Nibbles: Cannabis, Brachiaria, Grasslands, Oryza, Taxonomy resources, Artocarpus, Quercus, Zea, MAS, GBIF

  • “Something researchers are looking at is which cultivars, or strains, of hemp are best for the various uses — fiber, oil, nutrition, etc.” Love that etc.
  • Speaking about grass: Brachiaria goes home, to wild acclaim.
  • Did someone say wild? Wild grass needs help!
  • Rice is a grass. Oh my yes.
  • How to keep up to date with taxonomic research online.
  • Pacific Regional Breadfruit Initiative gets an award.
  • You can also make flour from acorns.
  • And maize: what’s a grit?
  • Greenpeace touts MAS.
  • Next thing you know they’ll be singing the praises of Big Data. Yeah, maybe not.

3 Replies to “Nibbles: Cannabis, Brachiaria, Grasslands, Oryza, Taxonomy resources, Artocarpus, Quercus, Zea, MAS, GBIF”

  1. “Greenpeace touts MAS” eh? Well this is certainly good news, but will they soon be publishing a guidance document on ‘CRISP R’ genome editing technology? – No foreign genes involved but definitely genetic engineering with huge potential.

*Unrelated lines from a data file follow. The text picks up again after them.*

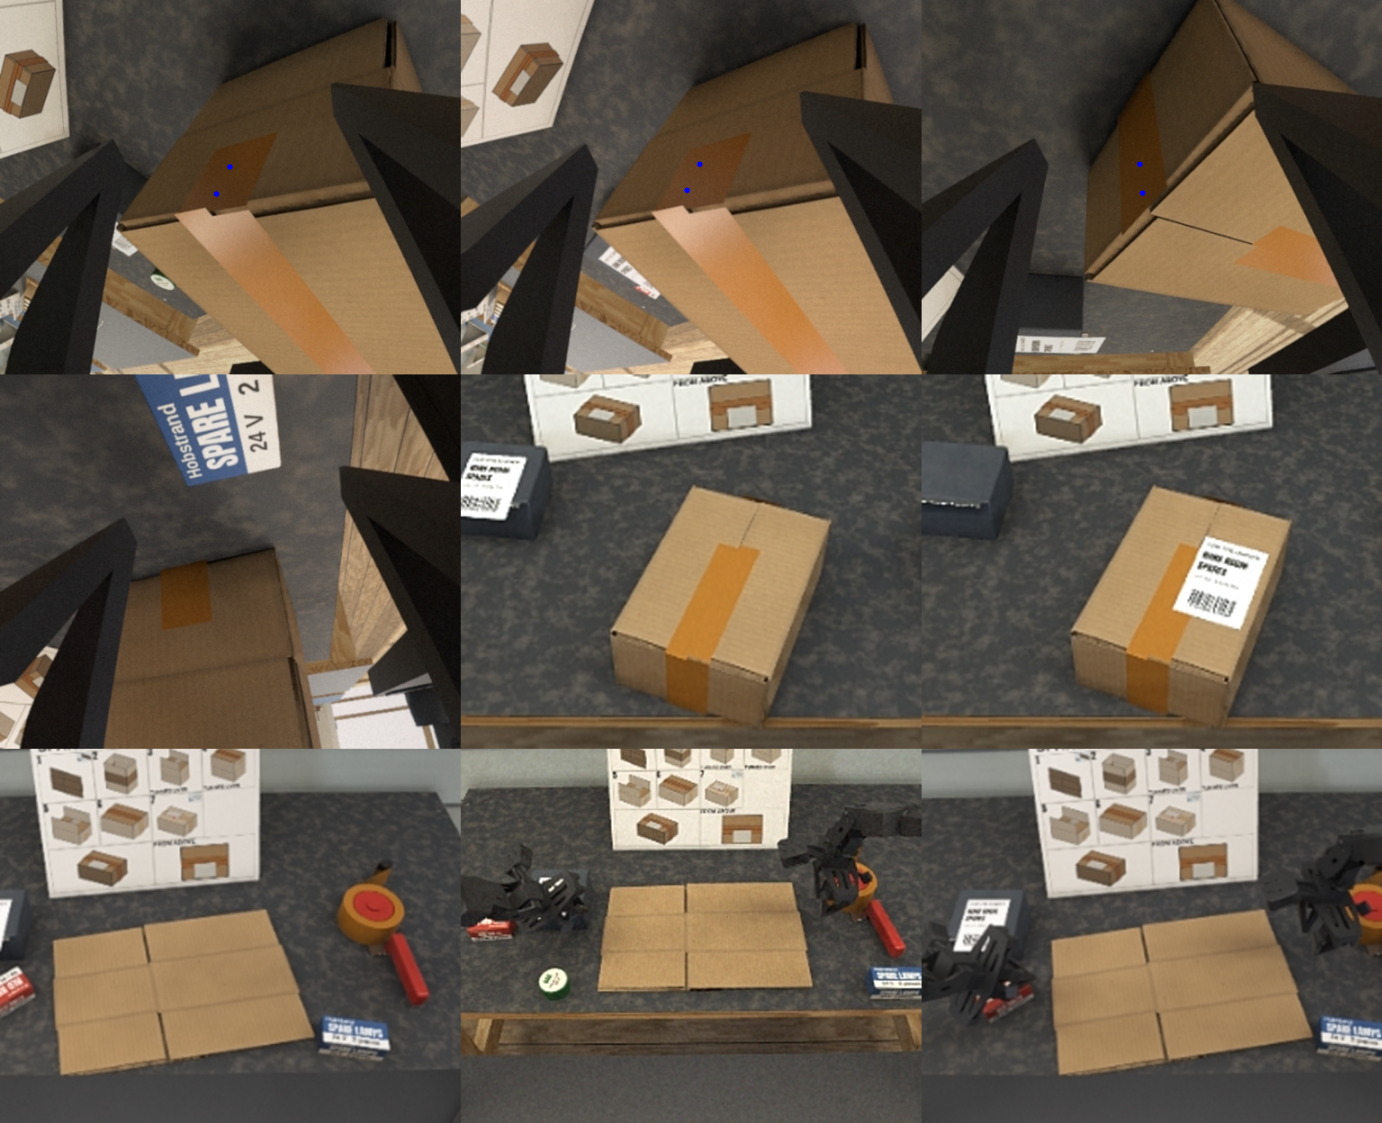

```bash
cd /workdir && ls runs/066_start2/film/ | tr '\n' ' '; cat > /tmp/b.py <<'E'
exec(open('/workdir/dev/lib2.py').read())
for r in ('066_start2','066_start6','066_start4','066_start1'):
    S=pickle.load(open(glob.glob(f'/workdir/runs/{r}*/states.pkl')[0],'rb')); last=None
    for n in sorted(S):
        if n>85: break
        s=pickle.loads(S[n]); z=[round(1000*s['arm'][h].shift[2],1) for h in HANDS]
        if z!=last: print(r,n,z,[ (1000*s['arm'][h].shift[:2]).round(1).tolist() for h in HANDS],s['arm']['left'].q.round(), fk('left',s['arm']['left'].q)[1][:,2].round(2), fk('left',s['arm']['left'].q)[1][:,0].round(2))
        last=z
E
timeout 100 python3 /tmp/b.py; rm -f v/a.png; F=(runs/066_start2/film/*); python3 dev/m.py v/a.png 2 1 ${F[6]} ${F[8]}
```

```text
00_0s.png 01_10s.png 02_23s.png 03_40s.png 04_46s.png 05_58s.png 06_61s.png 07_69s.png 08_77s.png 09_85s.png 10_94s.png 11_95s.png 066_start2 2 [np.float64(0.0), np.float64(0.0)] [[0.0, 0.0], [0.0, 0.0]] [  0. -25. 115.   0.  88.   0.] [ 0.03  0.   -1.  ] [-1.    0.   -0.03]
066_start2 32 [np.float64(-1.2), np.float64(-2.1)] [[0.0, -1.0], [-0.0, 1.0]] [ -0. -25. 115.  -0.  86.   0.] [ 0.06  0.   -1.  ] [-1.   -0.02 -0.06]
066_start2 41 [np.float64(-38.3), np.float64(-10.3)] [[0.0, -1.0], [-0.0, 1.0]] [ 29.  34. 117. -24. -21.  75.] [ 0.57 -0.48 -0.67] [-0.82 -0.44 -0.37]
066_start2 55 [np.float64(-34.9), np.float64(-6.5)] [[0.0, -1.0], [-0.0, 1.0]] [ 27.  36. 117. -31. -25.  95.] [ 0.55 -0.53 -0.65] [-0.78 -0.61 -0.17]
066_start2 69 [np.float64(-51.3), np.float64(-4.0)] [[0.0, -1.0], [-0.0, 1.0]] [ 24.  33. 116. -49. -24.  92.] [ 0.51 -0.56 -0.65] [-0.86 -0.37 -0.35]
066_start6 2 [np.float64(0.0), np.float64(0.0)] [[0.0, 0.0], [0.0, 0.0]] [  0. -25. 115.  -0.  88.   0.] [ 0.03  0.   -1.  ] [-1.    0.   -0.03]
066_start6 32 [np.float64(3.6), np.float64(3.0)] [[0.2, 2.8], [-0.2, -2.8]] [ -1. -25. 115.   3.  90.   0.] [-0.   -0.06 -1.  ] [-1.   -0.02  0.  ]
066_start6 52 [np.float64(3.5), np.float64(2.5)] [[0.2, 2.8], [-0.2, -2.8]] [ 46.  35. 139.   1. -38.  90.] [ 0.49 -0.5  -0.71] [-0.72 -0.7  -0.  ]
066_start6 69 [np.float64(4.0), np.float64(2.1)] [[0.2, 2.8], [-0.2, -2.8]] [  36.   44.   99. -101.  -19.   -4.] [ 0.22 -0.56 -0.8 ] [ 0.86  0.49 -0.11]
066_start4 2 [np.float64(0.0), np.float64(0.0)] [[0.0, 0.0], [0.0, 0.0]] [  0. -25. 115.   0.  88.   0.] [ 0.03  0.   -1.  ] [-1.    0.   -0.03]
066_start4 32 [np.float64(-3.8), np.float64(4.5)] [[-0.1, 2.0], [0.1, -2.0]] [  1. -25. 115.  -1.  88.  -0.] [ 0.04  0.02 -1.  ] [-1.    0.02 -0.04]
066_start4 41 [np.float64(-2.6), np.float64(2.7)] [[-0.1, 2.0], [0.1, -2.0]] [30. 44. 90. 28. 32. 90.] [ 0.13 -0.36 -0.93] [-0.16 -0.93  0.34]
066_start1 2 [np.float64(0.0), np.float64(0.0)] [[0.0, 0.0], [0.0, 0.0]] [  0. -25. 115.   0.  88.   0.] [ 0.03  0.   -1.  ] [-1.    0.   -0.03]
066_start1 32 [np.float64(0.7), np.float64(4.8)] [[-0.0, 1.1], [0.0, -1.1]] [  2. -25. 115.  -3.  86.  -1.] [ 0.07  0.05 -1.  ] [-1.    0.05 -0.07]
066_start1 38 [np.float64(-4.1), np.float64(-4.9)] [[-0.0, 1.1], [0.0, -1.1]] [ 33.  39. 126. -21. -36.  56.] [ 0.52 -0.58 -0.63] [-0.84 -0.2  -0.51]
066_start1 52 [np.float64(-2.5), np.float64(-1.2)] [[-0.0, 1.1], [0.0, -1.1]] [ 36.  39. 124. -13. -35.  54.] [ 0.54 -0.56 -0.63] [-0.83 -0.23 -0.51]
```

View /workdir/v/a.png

  2. Brian: In a comment on the MAS report Dr Janet Cotter, a Senior Scientist at the Greenpeace International Science Unit, claims that: “MAS can be directed to develop qualities that can assist with ecological farming”. She further claims that MAS could be, and should be, orientated towards developing varieties that assist this shift to ecological farming (=diverse, complex, knowledge intensive and low in external inputs such as pesticides and fertilizers, and fossil fuels).
    As the examples of MAS in the report are from developing countries (often assisted by the CGIAR) one must assume that Cotter wants developing countries to heed her call. But as most agricultural innovation starts in and proceeds from North America, then surely Greenpeace should first try to reform their homeland in North America: activism should begin at home. Surely, if farmers in North America adopt ecological agriculture then others will follow. Buy the almost certainty is that this will not happen: farmers elsewhere – notably in South America – are copying the GM monocultures that allow North America to be a global powerhouse of crops exports (and as India is now doing for cotton). Greenpeace seem to be talking to the wrong target group.

    Let’s not tell Greenpeace about CRISP R.

  3. Brachiaria goes home : “Similar reports about insect and disease pressures have come from the eastern part of the Democratic Republic of the Congo. One researcher has called this a “re-encounter phenomenon,” which typically happens when plants selected for conditions different from those in their center of origin are eventually taken home.” The author – from CIAT – should read the 1977 Jennings and Cock paper (from CIAT) on the biotic problems of growing crops in their Centres of Origin.